President Joe Biden recently pushed new tax changes in his State of the Union address, proposing to quadruple the 1% excise tax on corporate stock repurchases and resurrect a “billionaire” minimum tax.
Neither change is likely to advance while Republicans control the House. Biden provided no new information on a the “billionaire tax,” but he was presumably referring to his past budget proposal that targeted the unrealized gains of taxpayers with more than $100 million in assets. The 1% excise tax on public stock buybacks was enacted as part of the Inflation Reduction Act and took effect on Jan. 1, 2023.
House Speaker Kevin McCarthy, R-Calif., wasted no time throwing cold water Biden’s proposals, as he reinforced his promise to not raise taxes in a closed-door caucus meeting following the State of the Union.
Key members of the Ways and Means Committee echoed McCarthy’s comments on tax increases but signaled some openness to compromising on the expanded child tax credit. They expressed support for a smaller extenders package if Democrats are willing to negotiate with Republicans on work requirements for the expanded child tax credit and add Republican priorities to a package — like retroactively restoring expensing of research and experimental costs under Section 174, extending 100% bonus depreciation (which reverted to 80% for property placed in service after 2022), and retroactively providing relief from the limit on interest deductions under Section 163(j).
The comments offer some hope for resurrecting a potential deal, but negotiations over an extenders have floundered for months now. A breakthrough on the child tax credit would be needed, and other legislative issues — like the debt limit — have taken priority on Capitol Hill.
Any extenders deal may also need a broader legislative vehicle. There is some speculation that a technical correction needed for the “SECURE 2.0” legislation enacted on Dec. 29, 2022, via the omnibus spending bill (H.R. 2617), could be one option to move a tax title.
The legislation contains a drafting error that may bar individuals from making any catch-up contributions (pre-tax or Roth) beginning in 2024. The error involved the unintentional elimination of a subparagraph in the body of the legislation to allow for a conforming amendment.
While it is not yet certain if a legislative fix will be necessary, there would be major bipartisan support for such a technical corrections bill in the event it is needed. Such a bill likely would be attractive as a larger tax vehicle, potentially providing an avenue for an extenders deal.
There is also bipartisan interest in providing relief from the new Form 1099-K reporting changes.

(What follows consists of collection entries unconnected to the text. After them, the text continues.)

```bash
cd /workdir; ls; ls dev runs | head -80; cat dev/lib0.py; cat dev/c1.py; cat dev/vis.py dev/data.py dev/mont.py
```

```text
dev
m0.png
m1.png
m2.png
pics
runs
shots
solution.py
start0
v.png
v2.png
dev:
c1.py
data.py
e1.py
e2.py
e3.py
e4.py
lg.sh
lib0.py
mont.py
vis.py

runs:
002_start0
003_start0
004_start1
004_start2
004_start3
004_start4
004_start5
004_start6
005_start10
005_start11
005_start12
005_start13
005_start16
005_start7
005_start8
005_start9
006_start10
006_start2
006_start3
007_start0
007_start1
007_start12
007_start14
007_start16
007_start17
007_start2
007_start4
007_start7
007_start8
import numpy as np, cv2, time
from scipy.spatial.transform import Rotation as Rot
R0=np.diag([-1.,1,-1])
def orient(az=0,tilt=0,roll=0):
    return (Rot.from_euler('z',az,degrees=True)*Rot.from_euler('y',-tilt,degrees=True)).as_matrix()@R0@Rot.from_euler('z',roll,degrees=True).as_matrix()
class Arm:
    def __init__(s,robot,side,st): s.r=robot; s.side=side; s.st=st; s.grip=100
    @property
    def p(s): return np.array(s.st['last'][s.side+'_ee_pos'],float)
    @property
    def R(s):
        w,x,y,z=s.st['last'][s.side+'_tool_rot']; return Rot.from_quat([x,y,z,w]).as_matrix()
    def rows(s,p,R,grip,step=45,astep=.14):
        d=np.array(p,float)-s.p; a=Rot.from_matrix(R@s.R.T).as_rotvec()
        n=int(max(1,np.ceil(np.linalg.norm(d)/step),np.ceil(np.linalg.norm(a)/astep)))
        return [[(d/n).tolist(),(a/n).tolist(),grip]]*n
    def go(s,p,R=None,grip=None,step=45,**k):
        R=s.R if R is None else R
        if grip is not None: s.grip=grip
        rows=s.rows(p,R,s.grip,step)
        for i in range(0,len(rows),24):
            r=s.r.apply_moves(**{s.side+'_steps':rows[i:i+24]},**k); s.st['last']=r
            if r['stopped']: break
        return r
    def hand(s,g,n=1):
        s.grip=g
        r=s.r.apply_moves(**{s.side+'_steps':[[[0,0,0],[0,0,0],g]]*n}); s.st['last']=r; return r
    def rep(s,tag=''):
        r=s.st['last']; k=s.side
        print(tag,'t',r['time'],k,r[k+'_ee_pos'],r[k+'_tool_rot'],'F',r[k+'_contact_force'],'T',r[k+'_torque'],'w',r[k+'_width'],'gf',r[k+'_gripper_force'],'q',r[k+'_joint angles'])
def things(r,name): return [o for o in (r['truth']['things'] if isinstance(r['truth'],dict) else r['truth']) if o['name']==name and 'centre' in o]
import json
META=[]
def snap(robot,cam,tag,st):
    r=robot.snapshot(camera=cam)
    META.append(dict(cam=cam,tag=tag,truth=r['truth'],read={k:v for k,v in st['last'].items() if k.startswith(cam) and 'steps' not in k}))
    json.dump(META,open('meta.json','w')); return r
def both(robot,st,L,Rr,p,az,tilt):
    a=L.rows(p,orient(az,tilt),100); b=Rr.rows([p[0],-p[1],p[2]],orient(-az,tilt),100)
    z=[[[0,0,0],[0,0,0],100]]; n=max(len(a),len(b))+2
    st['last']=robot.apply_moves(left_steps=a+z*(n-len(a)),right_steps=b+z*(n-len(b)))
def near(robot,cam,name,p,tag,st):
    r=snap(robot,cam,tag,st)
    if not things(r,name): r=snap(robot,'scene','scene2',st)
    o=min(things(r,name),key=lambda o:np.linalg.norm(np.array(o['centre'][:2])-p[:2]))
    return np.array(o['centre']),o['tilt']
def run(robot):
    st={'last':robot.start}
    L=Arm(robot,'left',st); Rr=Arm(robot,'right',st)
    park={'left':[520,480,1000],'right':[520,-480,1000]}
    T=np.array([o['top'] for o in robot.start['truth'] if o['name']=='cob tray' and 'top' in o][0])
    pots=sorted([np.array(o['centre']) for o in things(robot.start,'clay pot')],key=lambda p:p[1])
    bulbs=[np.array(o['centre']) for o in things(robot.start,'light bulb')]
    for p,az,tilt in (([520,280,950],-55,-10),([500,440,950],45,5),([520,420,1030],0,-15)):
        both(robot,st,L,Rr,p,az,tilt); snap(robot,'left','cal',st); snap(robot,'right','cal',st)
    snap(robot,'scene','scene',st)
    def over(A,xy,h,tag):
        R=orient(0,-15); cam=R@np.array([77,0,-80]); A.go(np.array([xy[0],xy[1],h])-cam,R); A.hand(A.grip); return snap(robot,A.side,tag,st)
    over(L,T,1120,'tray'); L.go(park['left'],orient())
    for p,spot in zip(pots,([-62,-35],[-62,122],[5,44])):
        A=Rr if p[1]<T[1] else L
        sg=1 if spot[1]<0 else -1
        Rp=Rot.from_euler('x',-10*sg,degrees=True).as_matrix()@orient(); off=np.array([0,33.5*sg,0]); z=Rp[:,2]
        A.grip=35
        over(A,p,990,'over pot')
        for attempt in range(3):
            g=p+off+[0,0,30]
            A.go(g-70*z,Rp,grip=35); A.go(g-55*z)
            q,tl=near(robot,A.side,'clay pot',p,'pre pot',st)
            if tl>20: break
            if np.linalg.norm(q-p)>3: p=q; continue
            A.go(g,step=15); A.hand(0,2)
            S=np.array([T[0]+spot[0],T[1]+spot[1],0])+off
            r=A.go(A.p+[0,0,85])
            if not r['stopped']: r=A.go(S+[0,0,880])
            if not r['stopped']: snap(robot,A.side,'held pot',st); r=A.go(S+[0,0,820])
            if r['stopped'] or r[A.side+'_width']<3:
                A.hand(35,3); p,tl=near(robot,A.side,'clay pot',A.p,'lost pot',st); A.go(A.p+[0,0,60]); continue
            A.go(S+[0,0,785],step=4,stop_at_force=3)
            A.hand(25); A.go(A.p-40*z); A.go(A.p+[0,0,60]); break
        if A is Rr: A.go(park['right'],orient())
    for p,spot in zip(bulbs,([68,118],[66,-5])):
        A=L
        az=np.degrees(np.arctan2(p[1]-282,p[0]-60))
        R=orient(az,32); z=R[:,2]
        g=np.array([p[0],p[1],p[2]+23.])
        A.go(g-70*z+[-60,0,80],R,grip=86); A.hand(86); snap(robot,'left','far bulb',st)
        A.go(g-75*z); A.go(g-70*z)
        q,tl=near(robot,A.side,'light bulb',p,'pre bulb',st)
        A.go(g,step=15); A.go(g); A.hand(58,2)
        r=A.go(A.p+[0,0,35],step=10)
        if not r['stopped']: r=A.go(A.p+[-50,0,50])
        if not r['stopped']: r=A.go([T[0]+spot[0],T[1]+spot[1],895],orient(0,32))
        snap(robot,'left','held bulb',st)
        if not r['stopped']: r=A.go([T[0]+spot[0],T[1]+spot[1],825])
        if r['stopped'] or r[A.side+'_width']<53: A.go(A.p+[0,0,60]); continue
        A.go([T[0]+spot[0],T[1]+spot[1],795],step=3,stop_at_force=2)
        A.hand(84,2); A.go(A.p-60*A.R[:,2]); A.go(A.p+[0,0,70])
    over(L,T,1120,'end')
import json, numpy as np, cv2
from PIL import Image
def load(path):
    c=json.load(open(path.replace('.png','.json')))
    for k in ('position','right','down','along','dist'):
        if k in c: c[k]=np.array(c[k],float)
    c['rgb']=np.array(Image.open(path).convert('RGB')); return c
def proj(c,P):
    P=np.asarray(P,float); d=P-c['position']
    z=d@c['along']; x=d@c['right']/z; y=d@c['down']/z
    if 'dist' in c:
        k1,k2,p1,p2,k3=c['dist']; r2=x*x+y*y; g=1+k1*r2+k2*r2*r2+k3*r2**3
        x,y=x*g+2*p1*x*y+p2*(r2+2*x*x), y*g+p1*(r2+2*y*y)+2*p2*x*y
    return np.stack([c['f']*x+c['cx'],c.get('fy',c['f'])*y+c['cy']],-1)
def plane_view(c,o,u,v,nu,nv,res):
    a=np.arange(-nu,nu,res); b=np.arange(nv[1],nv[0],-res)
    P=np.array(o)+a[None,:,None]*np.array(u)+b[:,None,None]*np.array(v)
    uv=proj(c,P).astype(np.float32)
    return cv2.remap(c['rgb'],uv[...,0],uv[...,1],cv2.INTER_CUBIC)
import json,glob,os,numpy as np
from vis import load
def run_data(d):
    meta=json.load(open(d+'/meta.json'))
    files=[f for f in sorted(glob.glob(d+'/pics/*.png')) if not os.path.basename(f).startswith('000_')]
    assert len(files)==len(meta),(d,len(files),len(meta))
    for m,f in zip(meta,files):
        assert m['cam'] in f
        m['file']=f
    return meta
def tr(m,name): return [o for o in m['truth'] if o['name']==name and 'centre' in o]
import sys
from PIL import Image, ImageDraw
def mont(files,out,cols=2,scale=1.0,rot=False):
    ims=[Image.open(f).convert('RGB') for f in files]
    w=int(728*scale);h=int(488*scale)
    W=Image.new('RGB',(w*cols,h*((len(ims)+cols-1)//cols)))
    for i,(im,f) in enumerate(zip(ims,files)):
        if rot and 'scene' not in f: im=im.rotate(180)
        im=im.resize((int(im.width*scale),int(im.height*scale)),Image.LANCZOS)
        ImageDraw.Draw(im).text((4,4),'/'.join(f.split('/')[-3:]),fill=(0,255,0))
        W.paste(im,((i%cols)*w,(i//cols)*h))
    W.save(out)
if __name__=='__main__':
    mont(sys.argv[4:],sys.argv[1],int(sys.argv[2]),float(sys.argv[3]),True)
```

The IRS recently issued guidance postponing the new $600 reporting threshold for third-party payment networks under Section 6050W that had become effective for payments in 2022 under the American Rescue Plan Act of 2021. The $600 threshold is now scheduled to be in place for 2023, and there may be bipartisan support for raising it (for more information about the 1099-K requirements, see our prior story, “IRS delays $600 threshold for 1099-K reporting.”
Neither the Form 1099-K relief or catch-up contribution fix needs to be addressed immediately. Congress could wait until late this year to address them, which would rob lawmakers of a potential near-term vehicle to move other tax priorities.